Rain pelted the car, battering the windshield in great sheets that the wipers could barely handle. But Justin trounced the gas pedal and hurtled down the wet streets, because he was angry. Just home from work, just finished with his fast-food meal, he’d been ready to chill for a few hours, maybe play a couple of computer games. And Megan had called, sounding like she was sick or in pain.
“Justin, I need to talk to you... now...”
“I can’t tell you over the phone...”
“I just can’t!”
And then she’d started sobbing, and he’d growled, “Oh, all right!” And he’d slammed down the phone and headed out.
He cranked up the stereo to compete with the pounding rain. When he screeched and slid to a halt at a red light, the middle-aged hag in the car next to him glared, and he answered with a rude gesture.

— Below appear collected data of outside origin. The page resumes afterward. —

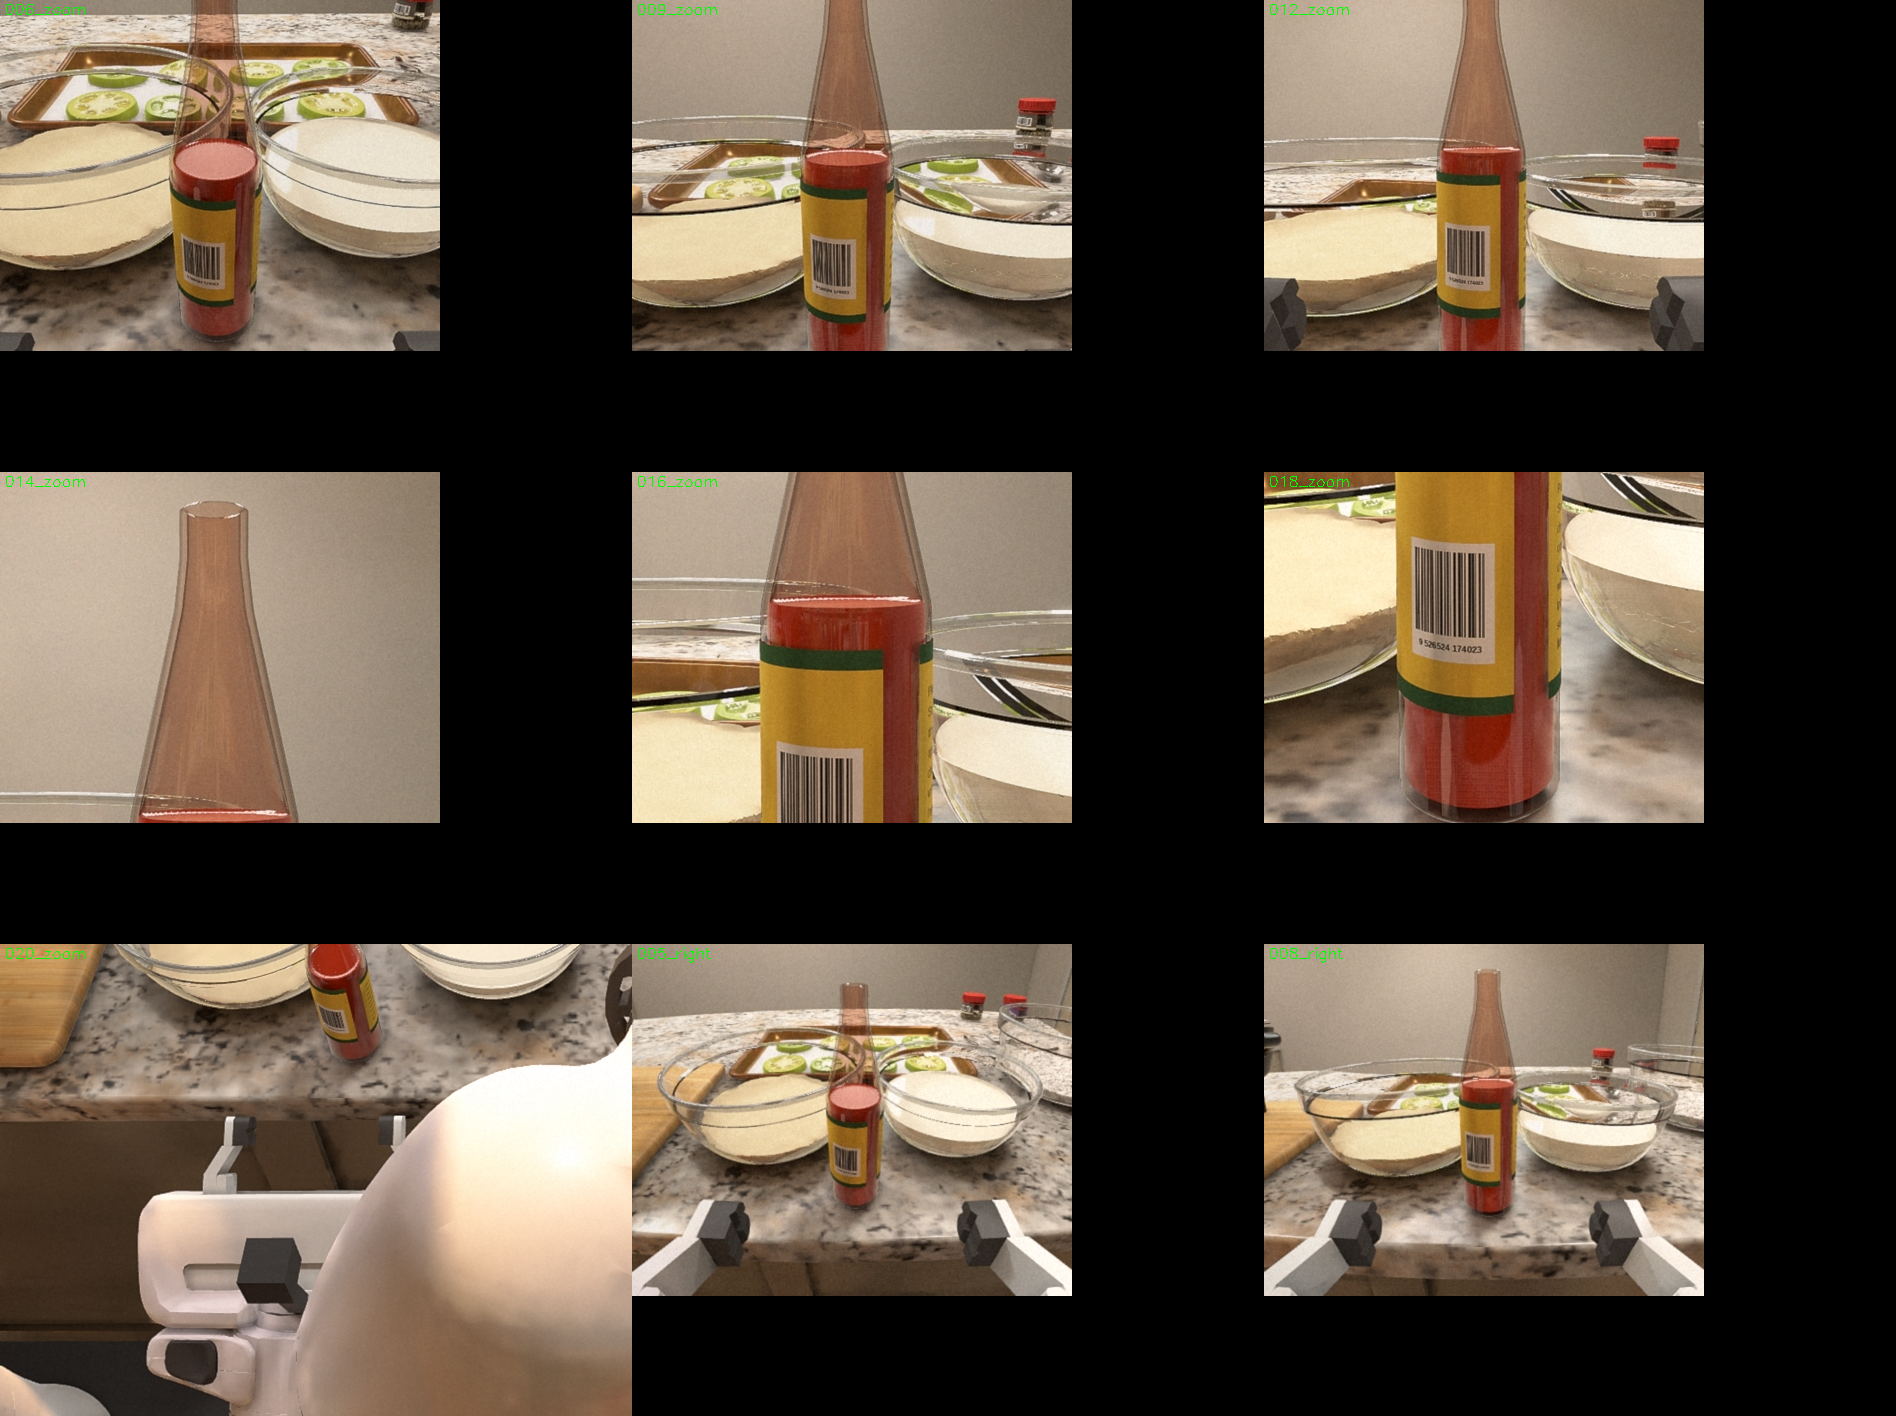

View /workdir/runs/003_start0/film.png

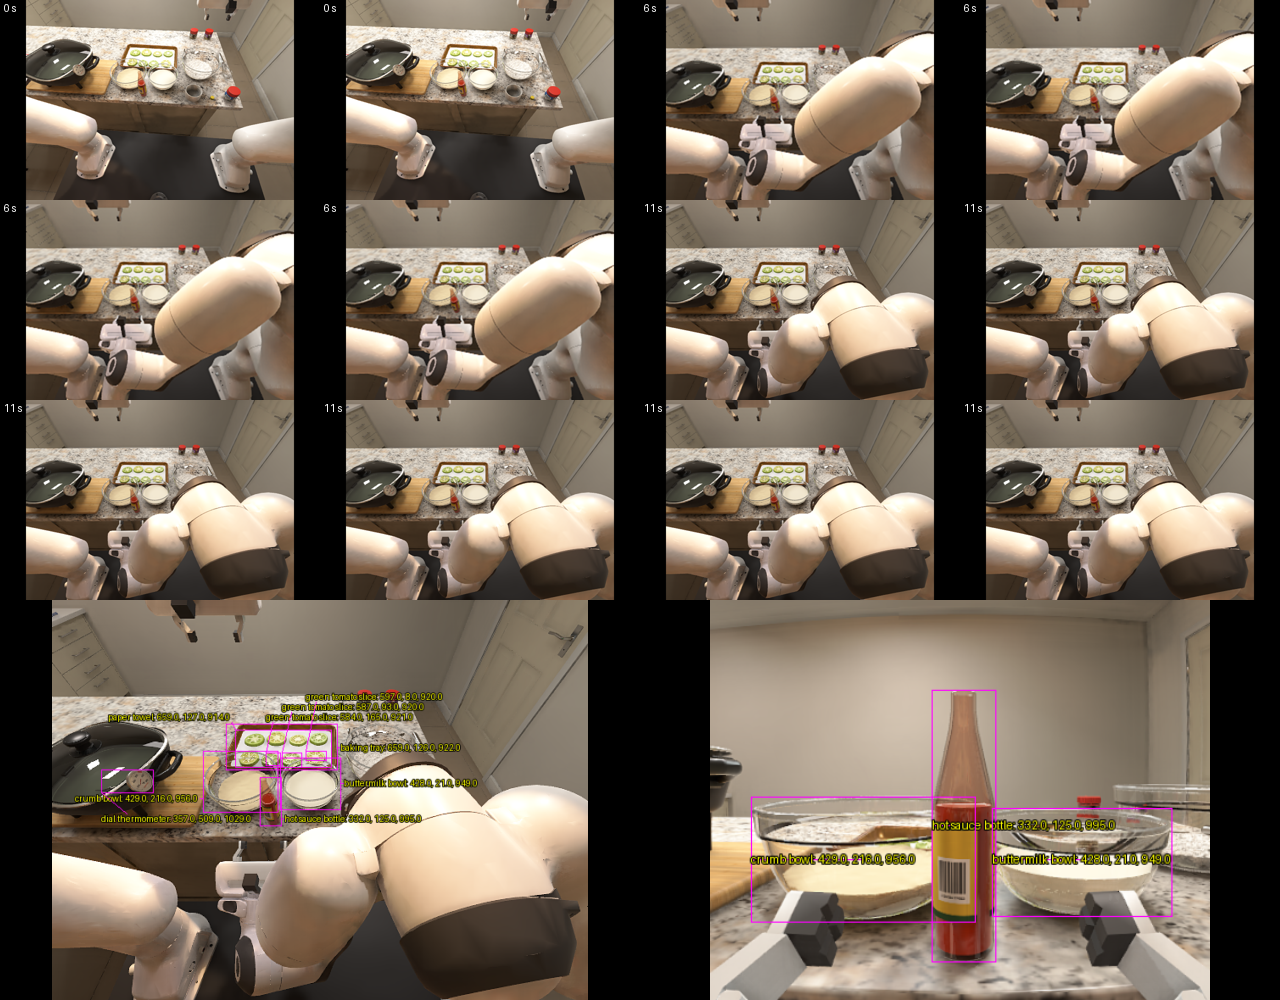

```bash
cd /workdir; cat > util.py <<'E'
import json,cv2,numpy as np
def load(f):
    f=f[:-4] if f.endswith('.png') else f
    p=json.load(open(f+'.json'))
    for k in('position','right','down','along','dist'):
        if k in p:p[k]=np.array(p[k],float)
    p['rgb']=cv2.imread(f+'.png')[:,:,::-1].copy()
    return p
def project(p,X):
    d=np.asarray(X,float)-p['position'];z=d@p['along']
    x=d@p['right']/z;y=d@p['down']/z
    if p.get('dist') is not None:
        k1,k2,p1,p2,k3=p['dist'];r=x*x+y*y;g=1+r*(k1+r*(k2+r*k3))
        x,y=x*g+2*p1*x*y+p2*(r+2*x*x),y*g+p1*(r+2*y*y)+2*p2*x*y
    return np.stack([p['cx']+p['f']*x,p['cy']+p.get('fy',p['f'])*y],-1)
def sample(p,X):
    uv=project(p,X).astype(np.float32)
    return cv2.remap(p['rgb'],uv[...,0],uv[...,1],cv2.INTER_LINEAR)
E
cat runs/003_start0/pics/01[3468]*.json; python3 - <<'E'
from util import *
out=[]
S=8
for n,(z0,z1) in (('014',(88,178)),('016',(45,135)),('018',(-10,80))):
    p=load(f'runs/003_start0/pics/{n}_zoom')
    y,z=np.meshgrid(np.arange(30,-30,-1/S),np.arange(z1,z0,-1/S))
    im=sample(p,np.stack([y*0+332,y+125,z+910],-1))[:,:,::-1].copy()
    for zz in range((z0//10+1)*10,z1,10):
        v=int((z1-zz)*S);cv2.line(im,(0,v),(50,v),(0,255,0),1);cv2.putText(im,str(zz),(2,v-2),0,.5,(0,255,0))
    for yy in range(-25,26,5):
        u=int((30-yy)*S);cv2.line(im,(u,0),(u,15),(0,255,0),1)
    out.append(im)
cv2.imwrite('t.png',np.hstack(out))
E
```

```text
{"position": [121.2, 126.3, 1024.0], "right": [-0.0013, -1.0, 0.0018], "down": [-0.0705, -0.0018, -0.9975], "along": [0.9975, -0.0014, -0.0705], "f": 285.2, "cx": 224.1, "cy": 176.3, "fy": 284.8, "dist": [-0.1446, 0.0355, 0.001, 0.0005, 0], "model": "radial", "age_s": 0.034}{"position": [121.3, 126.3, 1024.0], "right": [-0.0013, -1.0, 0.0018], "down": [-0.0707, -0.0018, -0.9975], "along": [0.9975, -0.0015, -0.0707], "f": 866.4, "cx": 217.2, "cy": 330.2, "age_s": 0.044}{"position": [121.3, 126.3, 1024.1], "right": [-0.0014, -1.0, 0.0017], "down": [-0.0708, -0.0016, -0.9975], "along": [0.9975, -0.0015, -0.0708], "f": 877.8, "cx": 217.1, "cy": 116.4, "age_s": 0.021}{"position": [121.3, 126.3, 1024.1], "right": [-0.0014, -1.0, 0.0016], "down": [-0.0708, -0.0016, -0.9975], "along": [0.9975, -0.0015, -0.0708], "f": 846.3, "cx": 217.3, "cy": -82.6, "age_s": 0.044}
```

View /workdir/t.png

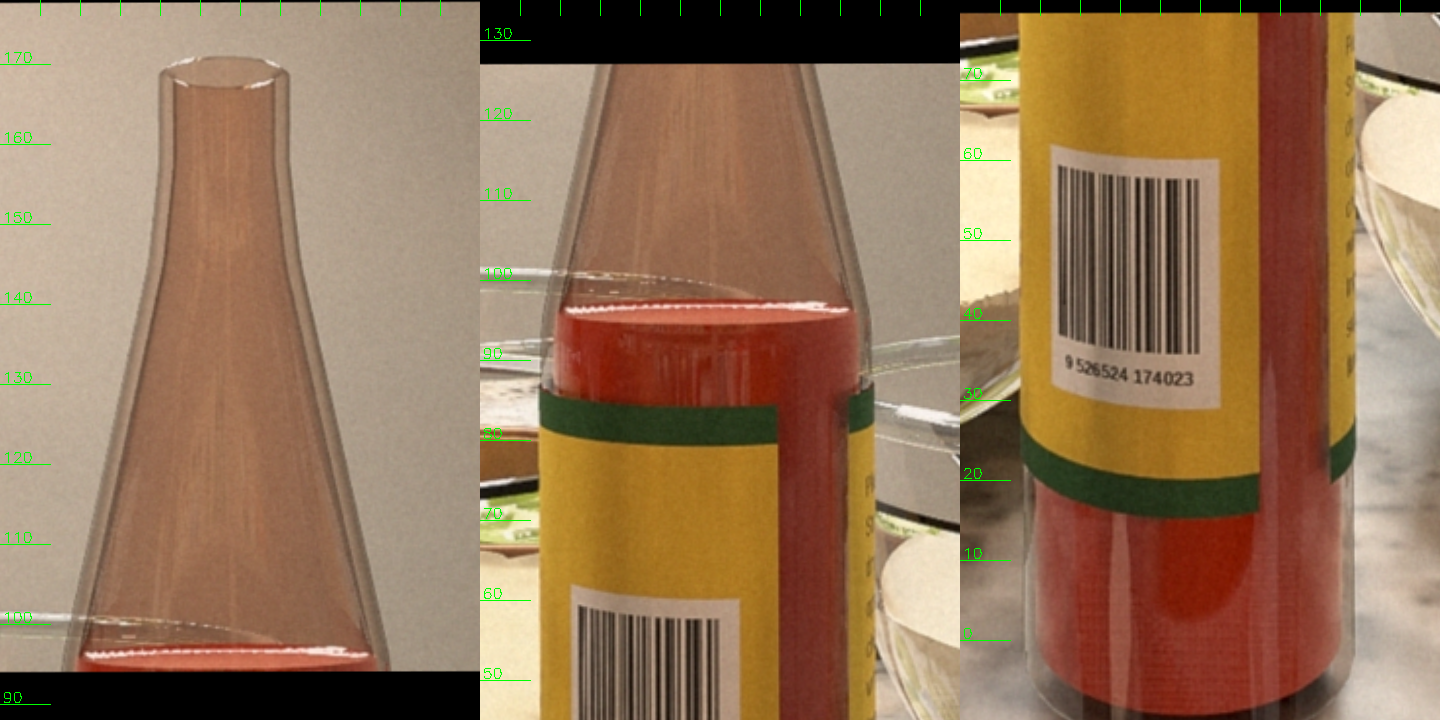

At Megan’s apartment complex, he parked slantwise, taking up two spaces. He leapt out, ran up the stairs, and hammered the door with both fists until she opened it.
She’d been crying... of course. She was a pretty girl, a green-eyed redhead, but crying made her pale face blotched and ugly. He slouched in and slammed the door.
Another wave of anger coursed through him, and found a voice.
“What, you forgot to take those pills?”
“It doesn’t matter now, does it?”
“Yeah, it matters! You got yourself into this mess. How much is it gonna take to get out of it?”
“I don’t know,” Megan said hoarsely. “I’m not getting an abortion, if that’s what you mean.”
“Guess you’ll just have to sort it out yourself, then,” Justin jeered, though something in him screamed, NO, NO, NO! If she has the baby, you’ll still be a father even if you never see her again, she can’t do that to you...
“I thought you would—” She choked on the words she couldn’t say.
“Well, you thought wrong. If that’s what you want, go home to your Mom and Dad, then. It’ll be great for your Dad’s ministry at that big church of his...”
Justin slammed the door as he went out. The rain had slacked, but a few rivulets slid down the windows like tears as he climbed inside the car. He gunned the engine and backed out; then he hesitated, straightened the wheels and re-parked, this time between the lines. He turned off the stereo, so that the only sound was the throb of the engine.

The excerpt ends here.